Manca ogni traccia di un’effettiva chiusura armonica. Al suo posto, la melodia si spegne con la scala discendente a toni interi, che va a perdersi sul reb’ morente. È come se il mito risprofondasse nel buio del passato. La poesia di questo incomparabile pezzo non è letteraria o descrittiva: essa risiede nell’incarnazione sonora dell’idea di Debussy di una “correspondance Mystérieuse de la natureet de l’imagination”. L’essenza del mito, non più esprimibile a parole, raggiunge direttamente i suoni, avvolto nell’incanto del linguaggio musicale. La realizzazione presuppone una varietà sonora flessibile, ricca di differenziazioni timbriche e di fantasia, al fine di ottenere eleganti sfumature dinamiche e agogiche, comprese quelle che non è possibile annotare. Così, per esempio, le terzine della battuta 30 non verranno mai suonate come quelle della battuta 29. Accennando appena ad una diminuzione della dinamica e tramite un piccolo ‘tenuto’ sulla prima nota e una minore gestualità agogica della ripetizione, si otterrà qualcosa di bisbigliato e carico di mistero. Sull’ultimo quarto della battuta 17, il reb’’ avrà un buon effetto come suono armonico prodotto con la diteggiatura del precedente reb’. È significativo il fatto che Debussy prescriva, come massimo grado d’intensità quello di mezzoforte, ovvero la sonorità naturale del flauto. Questo limite viene infranto soltanto una volta, quando il tema viene nuovamente citato all’inizio della ripresa (batt. 26 e 27). Poiché il sib’’ pianissimo (batt. 8) viene suonato dalla maggior parte dei flautisti e delle flautiste troppo forte, si consiglia di prendere questo suono, legato al mib’’’, con la diteggiatura per il pianissimo. Derivata dalla diteggiatura del mib’. Poiché questa diteggiatura dà luogo ad un sib’’ di intonazione assai alta, si ottiene, nel legare verso il basso, un sib’’ molto pulito e timbricamente bello, pur nell’assoluto pianissimo.

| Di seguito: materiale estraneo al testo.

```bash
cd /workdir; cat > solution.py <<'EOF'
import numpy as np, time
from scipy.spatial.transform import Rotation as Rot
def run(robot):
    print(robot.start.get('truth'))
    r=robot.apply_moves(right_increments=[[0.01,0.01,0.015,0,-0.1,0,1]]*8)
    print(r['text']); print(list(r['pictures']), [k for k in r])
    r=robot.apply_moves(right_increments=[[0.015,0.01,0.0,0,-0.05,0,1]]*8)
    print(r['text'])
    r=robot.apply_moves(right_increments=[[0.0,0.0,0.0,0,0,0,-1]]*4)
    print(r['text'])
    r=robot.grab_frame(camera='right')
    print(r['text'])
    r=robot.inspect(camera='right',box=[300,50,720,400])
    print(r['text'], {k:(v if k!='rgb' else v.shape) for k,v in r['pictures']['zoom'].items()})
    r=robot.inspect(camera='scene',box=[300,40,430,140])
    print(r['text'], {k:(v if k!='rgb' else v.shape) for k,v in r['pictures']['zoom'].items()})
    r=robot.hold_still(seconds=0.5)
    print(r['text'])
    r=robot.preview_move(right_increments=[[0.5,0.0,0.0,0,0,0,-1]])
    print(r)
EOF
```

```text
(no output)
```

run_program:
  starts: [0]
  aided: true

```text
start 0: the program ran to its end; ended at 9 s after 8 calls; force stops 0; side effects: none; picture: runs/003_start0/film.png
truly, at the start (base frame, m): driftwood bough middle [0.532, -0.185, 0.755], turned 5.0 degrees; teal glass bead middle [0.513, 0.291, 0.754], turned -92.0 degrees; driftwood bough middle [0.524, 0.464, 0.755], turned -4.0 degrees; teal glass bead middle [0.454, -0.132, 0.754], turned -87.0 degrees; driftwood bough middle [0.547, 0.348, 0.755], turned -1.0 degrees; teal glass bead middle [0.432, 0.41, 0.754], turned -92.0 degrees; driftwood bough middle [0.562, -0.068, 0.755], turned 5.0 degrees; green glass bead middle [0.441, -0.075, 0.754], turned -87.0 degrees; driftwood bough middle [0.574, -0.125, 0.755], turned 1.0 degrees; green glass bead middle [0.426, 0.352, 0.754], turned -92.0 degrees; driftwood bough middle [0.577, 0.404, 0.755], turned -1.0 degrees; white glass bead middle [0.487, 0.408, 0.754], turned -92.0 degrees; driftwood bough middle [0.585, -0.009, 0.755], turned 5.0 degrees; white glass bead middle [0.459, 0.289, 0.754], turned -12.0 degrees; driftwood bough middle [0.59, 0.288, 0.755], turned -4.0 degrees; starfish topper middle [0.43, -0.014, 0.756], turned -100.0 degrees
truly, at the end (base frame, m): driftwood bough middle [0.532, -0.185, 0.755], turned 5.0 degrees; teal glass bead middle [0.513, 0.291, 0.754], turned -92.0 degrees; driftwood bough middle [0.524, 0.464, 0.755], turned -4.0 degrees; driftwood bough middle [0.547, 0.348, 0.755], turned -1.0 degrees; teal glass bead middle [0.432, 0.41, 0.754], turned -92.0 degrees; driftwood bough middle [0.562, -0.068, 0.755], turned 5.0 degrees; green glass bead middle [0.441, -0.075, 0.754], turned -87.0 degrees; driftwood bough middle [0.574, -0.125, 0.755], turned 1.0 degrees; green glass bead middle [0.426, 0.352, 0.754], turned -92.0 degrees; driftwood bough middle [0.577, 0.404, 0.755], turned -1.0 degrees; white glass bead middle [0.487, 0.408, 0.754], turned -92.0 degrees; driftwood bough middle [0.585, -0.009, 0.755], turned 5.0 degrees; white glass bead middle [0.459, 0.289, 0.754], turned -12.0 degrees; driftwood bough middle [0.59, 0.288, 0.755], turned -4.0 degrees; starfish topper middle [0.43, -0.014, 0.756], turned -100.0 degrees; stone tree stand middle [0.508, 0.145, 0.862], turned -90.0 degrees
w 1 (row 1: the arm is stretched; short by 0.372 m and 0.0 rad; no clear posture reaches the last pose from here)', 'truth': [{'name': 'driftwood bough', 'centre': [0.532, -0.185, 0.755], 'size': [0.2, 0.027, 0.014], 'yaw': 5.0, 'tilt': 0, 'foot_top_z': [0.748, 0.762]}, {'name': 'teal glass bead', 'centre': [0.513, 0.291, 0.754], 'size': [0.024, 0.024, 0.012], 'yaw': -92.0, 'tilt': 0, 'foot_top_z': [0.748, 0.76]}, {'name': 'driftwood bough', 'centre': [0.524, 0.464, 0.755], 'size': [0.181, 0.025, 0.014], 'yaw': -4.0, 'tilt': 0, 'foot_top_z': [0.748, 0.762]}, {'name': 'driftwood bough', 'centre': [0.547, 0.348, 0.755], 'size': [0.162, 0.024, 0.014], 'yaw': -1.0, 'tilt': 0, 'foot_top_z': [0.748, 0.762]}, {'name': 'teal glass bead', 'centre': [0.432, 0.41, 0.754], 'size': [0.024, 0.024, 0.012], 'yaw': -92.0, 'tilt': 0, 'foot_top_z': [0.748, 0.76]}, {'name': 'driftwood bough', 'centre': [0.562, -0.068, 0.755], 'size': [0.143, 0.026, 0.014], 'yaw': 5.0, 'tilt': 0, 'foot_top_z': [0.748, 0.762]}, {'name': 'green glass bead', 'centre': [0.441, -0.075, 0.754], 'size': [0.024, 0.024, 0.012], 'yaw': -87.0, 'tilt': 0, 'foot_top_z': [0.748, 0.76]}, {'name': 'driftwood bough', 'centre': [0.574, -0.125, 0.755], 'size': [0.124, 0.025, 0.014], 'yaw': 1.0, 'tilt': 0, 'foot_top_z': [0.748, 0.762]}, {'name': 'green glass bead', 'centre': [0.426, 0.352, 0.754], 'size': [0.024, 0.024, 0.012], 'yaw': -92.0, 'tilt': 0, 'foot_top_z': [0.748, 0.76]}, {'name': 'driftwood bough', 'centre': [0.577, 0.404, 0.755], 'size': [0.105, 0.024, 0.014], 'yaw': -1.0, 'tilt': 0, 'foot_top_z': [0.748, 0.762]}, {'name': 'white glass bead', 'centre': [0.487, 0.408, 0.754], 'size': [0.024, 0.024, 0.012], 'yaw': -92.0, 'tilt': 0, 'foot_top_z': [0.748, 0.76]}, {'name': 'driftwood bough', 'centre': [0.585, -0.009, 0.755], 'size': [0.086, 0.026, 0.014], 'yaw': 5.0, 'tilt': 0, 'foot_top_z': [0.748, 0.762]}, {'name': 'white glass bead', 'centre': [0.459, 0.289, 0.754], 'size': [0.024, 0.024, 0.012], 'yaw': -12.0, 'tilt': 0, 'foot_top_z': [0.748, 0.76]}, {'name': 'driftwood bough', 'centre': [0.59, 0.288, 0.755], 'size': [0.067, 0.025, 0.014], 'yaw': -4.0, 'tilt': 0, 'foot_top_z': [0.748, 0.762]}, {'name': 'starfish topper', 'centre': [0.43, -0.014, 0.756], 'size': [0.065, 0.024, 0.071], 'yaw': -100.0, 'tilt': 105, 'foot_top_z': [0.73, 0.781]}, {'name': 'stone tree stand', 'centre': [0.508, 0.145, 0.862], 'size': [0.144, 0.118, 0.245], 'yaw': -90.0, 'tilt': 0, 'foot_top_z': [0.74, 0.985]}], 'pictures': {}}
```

Le sfumature agogiche non si esauriscono nel “rubato” della parte centrale, in cui il compositore ha dato maggiore spazio alla libertà declamatoria e agogica. Ma non ci sarebbe niente di peggio di trascurare, nel rubato, il ritmo di base, la cui pulsazione deve sempre rimanere percettibile. Debussy detestava apertamente l’errore di suonare la sua musica in modo “impressionistico”, vale a dire in modo impreciso. Purtroppo accade di ascoltare ogni tanto anche delle “interpretazioni” delle sue figure ornamentali (per es. nella Pastorale della Sonata per flauto, viola e arpa), che sostanzialmente risultano essere nient’altro che imitazioni scolastiche delle sfumature agogiche dei maggiori musicisti. Debussy ha scritto la sua musica in modo esatto, tanto che essa risuona anche quando viene eseguita in modo modesto e privo di genialità. Se
poi si aggiungono capacità artistiche e fantasia, l’interpretazione può arrivare all’arte. Il richiamo alla tradizione (che varia impercettibilmente) non è attendibile.